Винсент поманил пальцем Ламонта, и тот последовал за ним в ночной ресторан за углом. Они сели за угловой столик напротив кабинки, занятой толстым катои, говорившим с американским акцентом, и его компанией из трех юных мальчиков из бара с прилизанными черными волосами. Кальвино заказал две чашки кофе.
– Почему вы рассорились с Беном? И не говорите мне, что сделки не было или что вы не помните.
– Пятьдесят на пятьдесят, – ответил тот.
– И каким был ваш улов?
Он играл с зубочисткой, медленно отламывая маленькие кусочки и бросая их на стол.
– Два миллиона долларов.
Кальвино попытался не выказать удивления, но не сумел.

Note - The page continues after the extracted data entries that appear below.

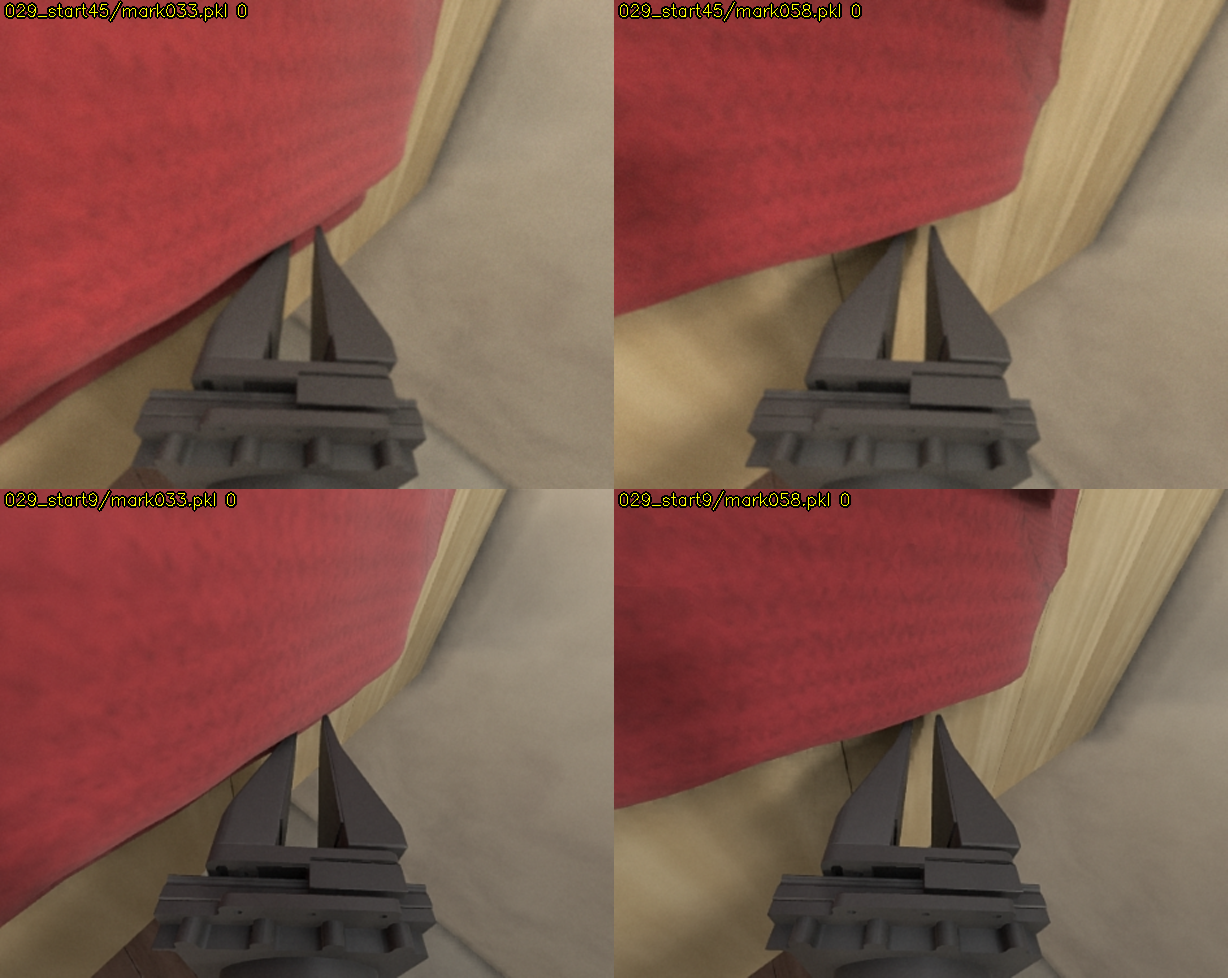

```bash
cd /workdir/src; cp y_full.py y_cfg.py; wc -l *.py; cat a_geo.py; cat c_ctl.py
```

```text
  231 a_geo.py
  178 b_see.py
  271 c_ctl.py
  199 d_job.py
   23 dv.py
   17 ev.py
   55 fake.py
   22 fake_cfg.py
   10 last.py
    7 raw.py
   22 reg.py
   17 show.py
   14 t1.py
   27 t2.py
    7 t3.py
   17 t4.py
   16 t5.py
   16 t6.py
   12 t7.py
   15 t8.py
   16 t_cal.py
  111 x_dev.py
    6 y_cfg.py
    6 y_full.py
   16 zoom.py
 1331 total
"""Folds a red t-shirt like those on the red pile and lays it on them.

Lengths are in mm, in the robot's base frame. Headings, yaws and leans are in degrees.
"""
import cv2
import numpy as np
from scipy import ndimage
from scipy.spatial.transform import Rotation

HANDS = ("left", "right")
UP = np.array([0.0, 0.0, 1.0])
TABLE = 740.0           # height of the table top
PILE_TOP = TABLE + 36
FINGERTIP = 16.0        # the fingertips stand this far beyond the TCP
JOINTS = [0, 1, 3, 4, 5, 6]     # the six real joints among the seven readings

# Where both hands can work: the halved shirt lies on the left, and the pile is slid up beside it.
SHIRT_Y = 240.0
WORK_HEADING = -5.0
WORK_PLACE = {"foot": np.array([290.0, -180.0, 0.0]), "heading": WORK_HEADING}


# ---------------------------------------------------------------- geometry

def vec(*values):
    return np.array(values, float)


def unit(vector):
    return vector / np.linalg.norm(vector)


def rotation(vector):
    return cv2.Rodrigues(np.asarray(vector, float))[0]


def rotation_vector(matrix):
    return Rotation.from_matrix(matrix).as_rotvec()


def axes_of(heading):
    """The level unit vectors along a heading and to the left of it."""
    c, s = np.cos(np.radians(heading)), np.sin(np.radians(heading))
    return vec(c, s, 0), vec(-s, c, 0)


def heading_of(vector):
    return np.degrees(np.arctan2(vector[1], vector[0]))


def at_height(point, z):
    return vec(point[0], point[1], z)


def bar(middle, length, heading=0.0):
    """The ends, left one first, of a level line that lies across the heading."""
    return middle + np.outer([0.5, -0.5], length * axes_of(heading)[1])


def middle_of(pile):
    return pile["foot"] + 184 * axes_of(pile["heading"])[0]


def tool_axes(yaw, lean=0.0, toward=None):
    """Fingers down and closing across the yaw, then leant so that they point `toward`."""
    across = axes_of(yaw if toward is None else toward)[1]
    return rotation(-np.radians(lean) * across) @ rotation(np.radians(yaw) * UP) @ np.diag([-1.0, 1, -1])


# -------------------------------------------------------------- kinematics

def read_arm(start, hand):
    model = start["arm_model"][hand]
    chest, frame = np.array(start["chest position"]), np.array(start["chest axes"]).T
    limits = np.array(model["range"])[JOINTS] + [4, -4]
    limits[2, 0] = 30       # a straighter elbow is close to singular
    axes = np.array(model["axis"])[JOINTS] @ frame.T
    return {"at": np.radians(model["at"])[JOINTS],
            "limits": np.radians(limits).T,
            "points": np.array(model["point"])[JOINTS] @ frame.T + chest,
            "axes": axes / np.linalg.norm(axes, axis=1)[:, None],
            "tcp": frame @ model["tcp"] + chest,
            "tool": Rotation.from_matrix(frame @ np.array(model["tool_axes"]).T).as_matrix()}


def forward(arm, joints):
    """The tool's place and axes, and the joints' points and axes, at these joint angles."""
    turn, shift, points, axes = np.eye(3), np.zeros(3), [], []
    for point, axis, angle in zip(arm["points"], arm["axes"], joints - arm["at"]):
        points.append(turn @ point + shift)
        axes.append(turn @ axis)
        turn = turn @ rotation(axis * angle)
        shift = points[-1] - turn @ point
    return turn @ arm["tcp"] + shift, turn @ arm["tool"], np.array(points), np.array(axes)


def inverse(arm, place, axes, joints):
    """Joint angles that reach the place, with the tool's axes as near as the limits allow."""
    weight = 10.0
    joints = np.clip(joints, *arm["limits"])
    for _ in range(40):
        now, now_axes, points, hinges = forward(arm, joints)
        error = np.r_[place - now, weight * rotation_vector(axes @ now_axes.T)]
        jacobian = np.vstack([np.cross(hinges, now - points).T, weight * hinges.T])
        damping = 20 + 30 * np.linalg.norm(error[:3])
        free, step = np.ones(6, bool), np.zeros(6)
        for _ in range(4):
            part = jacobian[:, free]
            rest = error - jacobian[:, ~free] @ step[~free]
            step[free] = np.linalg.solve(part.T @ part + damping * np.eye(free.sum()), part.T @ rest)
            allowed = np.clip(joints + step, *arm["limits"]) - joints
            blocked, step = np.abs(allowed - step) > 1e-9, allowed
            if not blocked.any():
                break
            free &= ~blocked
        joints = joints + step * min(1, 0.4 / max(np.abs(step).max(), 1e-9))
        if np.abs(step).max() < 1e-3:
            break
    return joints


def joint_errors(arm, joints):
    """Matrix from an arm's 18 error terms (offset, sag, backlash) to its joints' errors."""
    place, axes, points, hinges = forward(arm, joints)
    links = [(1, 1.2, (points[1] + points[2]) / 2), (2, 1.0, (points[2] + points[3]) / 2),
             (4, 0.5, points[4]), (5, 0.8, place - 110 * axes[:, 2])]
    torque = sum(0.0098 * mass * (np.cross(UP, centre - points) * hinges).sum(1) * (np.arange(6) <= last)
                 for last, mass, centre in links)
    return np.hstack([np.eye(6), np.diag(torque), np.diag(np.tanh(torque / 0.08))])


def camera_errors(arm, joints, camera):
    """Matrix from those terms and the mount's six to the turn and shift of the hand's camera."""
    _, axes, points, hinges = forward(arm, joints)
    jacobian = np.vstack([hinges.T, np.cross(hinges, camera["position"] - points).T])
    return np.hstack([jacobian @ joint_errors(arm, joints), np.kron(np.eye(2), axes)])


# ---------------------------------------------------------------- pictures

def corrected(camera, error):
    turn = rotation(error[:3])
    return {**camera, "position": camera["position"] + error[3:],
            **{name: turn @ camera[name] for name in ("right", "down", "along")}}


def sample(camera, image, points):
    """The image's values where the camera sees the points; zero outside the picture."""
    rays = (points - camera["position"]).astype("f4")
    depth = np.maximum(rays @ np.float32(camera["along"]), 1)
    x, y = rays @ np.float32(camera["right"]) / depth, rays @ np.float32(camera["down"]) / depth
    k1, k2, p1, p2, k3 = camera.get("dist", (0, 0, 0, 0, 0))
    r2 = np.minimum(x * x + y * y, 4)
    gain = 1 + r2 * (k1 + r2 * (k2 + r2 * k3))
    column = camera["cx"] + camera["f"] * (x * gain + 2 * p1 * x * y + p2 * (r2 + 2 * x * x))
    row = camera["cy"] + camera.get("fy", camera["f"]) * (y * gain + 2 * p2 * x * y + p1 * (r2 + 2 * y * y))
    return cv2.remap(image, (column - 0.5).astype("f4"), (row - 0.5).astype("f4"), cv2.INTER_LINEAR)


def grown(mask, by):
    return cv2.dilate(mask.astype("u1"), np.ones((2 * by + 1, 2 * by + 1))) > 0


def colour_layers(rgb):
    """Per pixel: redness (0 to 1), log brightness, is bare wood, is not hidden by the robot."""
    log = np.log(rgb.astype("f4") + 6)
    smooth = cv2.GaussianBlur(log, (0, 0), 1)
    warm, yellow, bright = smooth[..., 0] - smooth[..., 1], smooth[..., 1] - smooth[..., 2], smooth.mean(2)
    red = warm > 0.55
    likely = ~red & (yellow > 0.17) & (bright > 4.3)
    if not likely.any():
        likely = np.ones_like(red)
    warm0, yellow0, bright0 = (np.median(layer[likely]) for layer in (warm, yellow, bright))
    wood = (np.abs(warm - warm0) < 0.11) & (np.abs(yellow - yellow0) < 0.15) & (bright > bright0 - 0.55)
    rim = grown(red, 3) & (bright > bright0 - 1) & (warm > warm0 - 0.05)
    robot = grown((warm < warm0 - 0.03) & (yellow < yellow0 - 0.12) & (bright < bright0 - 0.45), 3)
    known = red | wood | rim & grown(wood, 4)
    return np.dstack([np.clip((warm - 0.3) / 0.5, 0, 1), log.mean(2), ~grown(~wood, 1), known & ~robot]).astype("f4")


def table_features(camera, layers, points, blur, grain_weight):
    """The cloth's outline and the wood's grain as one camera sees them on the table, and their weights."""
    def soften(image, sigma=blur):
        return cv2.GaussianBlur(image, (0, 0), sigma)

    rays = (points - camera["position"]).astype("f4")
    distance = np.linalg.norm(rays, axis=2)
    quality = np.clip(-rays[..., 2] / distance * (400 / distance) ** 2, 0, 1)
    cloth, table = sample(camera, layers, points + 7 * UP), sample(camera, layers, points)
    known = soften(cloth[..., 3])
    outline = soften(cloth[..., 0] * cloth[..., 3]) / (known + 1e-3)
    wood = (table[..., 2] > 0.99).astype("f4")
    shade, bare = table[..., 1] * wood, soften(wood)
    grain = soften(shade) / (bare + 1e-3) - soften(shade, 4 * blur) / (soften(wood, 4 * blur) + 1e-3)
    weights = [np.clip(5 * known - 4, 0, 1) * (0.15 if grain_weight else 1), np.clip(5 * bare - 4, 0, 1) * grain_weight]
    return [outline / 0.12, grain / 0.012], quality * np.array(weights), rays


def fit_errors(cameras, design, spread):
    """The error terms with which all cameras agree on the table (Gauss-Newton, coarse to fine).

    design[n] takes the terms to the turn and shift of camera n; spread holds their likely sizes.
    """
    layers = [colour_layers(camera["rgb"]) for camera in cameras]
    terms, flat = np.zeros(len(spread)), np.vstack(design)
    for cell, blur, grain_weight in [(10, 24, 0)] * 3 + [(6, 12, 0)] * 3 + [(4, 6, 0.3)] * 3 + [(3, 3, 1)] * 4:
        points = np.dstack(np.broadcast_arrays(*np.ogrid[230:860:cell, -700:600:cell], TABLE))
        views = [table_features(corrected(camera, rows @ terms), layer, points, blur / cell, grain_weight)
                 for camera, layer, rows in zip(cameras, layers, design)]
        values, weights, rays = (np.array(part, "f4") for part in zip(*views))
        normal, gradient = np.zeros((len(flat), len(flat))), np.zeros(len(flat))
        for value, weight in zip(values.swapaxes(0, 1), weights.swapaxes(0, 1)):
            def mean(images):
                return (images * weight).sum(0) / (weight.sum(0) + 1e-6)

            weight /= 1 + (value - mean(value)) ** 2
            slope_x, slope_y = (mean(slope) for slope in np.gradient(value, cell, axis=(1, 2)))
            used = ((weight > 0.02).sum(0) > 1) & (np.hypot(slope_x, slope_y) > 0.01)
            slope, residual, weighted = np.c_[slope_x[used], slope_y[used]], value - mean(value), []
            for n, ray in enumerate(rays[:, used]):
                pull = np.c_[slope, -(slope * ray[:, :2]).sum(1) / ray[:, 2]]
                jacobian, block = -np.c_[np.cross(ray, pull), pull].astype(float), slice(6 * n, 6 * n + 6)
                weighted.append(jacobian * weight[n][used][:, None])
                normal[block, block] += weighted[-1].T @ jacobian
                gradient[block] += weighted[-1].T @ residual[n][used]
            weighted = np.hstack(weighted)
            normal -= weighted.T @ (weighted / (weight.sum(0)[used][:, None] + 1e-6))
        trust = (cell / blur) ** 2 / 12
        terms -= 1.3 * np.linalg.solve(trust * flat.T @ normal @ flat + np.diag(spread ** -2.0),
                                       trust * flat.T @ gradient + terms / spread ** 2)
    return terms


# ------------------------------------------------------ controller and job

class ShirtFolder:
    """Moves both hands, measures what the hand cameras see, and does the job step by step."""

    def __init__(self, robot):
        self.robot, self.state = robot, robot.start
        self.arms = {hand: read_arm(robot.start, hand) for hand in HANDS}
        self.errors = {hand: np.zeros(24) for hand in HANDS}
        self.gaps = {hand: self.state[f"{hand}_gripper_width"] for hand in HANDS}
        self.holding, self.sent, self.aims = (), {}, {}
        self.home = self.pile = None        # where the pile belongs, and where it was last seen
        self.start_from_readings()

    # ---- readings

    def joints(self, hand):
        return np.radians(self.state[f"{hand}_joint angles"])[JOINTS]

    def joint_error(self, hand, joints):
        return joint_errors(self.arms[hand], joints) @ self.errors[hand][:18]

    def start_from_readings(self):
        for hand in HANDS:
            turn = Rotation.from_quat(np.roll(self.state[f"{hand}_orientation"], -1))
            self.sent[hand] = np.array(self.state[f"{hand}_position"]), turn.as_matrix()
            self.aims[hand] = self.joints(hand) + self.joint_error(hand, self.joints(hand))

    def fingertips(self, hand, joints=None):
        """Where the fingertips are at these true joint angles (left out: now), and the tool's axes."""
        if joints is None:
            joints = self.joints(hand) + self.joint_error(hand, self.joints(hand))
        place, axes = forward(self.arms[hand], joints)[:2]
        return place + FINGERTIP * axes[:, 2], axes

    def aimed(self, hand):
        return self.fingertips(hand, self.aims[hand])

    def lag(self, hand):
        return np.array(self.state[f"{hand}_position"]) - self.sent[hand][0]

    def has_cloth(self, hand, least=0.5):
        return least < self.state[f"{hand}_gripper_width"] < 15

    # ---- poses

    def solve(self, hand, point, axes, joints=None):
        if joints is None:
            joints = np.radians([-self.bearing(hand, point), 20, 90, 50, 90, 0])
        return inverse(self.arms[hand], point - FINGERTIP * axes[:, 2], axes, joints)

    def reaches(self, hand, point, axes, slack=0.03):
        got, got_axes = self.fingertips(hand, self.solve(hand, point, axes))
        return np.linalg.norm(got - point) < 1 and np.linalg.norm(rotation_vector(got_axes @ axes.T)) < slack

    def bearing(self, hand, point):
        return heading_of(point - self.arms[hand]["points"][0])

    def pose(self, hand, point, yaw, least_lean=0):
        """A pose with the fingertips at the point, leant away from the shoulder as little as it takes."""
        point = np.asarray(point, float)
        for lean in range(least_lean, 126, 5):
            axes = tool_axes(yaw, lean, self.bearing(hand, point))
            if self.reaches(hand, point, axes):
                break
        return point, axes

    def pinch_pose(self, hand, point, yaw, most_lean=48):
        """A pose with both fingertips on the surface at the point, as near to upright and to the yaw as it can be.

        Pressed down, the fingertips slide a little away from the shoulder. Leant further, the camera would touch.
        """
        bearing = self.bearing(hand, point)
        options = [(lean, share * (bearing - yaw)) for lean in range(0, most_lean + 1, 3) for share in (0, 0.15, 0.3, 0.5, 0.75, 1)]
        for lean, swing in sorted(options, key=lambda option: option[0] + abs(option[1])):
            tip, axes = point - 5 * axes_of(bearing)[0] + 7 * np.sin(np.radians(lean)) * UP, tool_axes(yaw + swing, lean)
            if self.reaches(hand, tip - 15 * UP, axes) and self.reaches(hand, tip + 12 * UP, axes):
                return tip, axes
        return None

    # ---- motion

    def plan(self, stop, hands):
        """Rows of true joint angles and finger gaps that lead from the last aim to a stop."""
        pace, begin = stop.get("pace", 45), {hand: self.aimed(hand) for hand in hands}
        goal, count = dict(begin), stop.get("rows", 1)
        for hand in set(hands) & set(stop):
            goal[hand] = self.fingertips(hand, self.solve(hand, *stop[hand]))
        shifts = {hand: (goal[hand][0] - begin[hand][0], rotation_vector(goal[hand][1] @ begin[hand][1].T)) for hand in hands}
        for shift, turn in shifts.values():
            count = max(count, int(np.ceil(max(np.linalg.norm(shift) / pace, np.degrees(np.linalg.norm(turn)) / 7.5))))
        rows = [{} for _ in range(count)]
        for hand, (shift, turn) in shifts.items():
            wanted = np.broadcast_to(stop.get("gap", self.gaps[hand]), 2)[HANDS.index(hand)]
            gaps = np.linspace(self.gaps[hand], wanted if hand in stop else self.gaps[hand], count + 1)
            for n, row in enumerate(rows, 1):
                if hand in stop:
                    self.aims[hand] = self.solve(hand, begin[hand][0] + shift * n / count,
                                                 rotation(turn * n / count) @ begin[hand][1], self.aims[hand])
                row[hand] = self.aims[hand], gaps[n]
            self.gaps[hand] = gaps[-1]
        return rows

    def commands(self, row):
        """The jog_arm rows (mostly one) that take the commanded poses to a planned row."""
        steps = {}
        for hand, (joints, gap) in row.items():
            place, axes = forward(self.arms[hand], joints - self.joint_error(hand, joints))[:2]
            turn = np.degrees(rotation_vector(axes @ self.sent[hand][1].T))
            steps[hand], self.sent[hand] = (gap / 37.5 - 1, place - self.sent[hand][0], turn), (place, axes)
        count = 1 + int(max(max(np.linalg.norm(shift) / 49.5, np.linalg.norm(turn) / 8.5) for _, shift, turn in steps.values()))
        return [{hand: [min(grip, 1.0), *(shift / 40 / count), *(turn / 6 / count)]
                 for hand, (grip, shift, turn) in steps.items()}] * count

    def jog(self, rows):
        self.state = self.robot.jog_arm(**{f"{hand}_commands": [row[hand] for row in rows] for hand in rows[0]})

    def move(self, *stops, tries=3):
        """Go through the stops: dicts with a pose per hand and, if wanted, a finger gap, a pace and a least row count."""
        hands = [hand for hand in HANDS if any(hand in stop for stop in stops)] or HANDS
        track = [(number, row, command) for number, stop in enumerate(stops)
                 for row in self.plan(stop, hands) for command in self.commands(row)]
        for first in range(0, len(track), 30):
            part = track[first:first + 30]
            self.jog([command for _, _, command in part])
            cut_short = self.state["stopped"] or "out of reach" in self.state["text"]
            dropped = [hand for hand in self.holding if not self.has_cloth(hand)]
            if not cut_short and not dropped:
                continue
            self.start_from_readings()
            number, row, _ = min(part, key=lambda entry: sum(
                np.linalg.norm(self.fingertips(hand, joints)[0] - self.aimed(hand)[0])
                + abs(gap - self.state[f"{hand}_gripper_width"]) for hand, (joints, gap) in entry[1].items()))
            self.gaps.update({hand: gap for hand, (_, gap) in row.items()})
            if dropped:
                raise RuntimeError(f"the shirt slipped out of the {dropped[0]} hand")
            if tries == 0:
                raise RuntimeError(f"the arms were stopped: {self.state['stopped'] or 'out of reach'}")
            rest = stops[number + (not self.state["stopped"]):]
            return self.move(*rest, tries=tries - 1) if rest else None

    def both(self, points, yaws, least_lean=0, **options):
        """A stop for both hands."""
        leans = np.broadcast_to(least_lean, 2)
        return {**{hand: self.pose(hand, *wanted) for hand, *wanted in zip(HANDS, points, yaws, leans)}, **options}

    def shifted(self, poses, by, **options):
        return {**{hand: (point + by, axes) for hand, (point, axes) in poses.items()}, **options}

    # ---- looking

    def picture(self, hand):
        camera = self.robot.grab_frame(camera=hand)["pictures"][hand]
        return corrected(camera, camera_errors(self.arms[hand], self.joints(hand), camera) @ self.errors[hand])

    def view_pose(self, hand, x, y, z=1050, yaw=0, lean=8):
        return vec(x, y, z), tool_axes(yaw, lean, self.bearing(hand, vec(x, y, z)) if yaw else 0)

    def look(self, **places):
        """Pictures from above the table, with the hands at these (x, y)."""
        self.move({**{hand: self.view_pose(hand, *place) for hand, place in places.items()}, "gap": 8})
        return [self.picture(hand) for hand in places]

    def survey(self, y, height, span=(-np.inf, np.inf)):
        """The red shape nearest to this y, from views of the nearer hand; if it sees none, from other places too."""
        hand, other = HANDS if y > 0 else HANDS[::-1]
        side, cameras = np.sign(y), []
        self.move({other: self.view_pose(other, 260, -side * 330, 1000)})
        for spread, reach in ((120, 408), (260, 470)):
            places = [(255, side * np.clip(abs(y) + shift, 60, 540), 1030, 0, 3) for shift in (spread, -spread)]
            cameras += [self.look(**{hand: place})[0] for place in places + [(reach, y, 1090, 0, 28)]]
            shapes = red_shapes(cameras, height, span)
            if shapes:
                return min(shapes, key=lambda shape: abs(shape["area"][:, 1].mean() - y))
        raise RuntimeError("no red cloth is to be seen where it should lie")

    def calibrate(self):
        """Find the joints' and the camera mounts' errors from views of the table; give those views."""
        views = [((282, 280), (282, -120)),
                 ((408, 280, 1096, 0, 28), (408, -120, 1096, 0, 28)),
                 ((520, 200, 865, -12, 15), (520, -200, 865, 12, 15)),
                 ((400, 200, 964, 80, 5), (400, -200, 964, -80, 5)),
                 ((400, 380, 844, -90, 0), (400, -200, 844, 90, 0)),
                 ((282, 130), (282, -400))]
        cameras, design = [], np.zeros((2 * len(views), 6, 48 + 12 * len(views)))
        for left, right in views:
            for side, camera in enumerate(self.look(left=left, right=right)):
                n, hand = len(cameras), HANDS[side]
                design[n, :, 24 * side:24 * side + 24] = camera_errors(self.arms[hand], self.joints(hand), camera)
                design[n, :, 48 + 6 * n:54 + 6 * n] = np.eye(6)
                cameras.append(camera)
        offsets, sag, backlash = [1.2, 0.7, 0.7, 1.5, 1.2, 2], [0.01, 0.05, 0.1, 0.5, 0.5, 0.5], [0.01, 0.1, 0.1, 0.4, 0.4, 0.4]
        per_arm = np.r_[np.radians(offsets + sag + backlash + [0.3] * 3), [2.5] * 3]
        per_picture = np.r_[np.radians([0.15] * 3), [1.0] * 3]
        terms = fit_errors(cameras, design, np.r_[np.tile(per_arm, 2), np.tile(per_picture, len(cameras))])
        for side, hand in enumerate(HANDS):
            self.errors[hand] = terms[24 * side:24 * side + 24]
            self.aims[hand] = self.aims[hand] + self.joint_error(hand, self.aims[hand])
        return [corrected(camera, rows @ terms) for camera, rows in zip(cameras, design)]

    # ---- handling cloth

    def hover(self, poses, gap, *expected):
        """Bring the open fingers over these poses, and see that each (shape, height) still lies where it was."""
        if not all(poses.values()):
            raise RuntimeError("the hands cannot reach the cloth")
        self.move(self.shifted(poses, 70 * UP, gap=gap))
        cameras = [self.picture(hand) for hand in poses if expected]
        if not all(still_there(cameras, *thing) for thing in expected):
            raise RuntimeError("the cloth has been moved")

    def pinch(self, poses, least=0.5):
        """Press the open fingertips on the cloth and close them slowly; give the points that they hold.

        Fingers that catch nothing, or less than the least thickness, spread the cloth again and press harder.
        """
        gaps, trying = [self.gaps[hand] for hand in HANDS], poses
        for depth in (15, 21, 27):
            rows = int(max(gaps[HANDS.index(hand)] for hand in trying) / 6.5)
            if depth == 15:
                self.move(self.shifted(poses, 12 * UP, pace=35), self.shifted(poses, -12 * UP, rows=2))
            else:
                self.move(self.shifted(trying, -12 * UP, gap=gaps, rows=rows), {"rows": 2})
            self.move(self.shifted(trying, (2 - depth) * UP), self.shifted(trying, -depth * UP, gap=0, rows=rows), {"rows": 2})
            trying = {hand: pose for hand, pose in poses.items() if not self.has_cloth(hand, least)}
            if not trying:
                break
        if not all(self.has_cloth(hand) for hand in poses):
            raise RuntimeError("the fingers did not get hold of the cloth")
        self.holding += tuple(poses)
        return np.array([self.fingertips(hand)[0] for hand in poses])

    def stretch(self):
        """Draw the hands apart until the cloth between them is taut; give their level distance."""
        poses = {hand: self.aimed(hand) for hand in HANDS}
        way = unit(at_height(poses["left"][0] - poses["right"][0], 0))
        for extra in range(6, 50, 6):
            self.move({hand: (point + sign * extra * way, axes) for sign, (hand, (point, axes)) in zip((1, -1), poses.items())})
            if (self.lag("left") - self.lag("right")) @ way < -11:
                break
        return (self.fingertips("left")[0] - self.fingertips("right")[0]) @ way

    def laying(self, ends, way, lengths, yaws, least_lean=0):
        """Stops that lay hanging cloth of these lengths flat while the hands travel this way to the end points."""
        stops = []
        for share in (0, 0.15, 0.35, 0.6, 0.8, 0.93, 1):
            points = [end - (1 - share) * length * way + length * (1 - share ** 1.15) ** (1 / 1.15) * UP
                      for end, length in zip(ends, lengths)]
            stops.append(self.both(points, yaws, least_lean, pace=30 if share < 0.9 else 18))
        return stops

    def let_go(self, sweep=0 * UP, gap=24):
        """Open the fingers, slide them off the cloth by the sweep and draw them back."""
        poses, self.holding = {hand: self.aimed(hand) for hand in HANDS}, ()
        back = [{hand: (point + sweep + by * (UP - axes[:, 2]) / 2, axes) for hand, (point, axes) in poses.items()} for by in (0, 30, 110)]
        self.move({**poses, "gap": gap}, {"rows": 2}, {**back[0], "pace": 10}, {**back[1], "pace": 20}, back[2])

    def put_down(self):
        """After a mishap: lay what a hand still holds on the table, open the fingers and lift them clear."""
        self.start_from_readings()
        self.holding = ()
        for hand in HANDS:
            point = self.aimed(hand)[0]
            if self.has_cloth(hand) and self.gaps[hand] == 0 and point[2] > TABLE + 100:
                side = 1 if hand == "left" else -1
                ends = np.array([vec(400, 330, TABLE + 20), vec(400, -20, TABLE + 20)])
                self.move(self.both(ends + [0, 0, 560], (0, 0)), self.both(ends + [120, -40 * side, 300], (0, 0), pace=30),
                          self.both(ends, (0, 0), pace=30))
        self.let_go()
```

Сколько наркотиков и денег проходило через порт Клонг Той – вот вопрос, на который он не знал ответа. Сыщик с самого начала чувствовал, что клуб мелких инвестиций не был достаточным основанием для смерти Бена и всех смертей, последовавших за ней. Если доля Ламонта составляла два миллиона, и еще два миллиона для Бена, тогда общая стоимость наркотиков должна была доходить до полумиллиарда долларов. Так много денег никак нельзя отмыть через местную фондовую биржу.
– Два миллиона для этих людей – это ничто. Так, мелочь, – сказал Ламонт, который, начав говорить об этом деле, уже не мог остановиться.
– Вы отмывали свои собственные деньги через клуб, а остальное превращали в наличные или золото, – вслух гадал Кальвино.
По тому, как приподнялись уголки верхней губы Ламонта, он понял, что догадка его попала в цель.
Бен купил трех слонов из тика почти в натуральную величину, и они обошлись ему в круглую сумму. Спрятанные в них четыре миллиона долларов превратили слонов в разумное капиталовложение. Мог ли Филип Ламонт, соученик по Хэрроу, прикончить друга за пятьдесят кусков? Это был тот самый человек, владелец нового «Мерседеса», которого заметил Кальвино, когда он выезжал из двора Даенг. Эта машина стоила в Бангкоке сто пятьдесят тысяч долларов. Кальвино никогда не думал, что кто-то мог прикончить Бена за вшивые пятьдесят тысяч.
– Только одна мелочь, – начал было Винсент, а потом замолчал.
– Какая мелочь? – спросил Ламонт слишком быстро.
– Бен вам никогда не платил.
Филип сердито смотрел на сломанную зубочистку.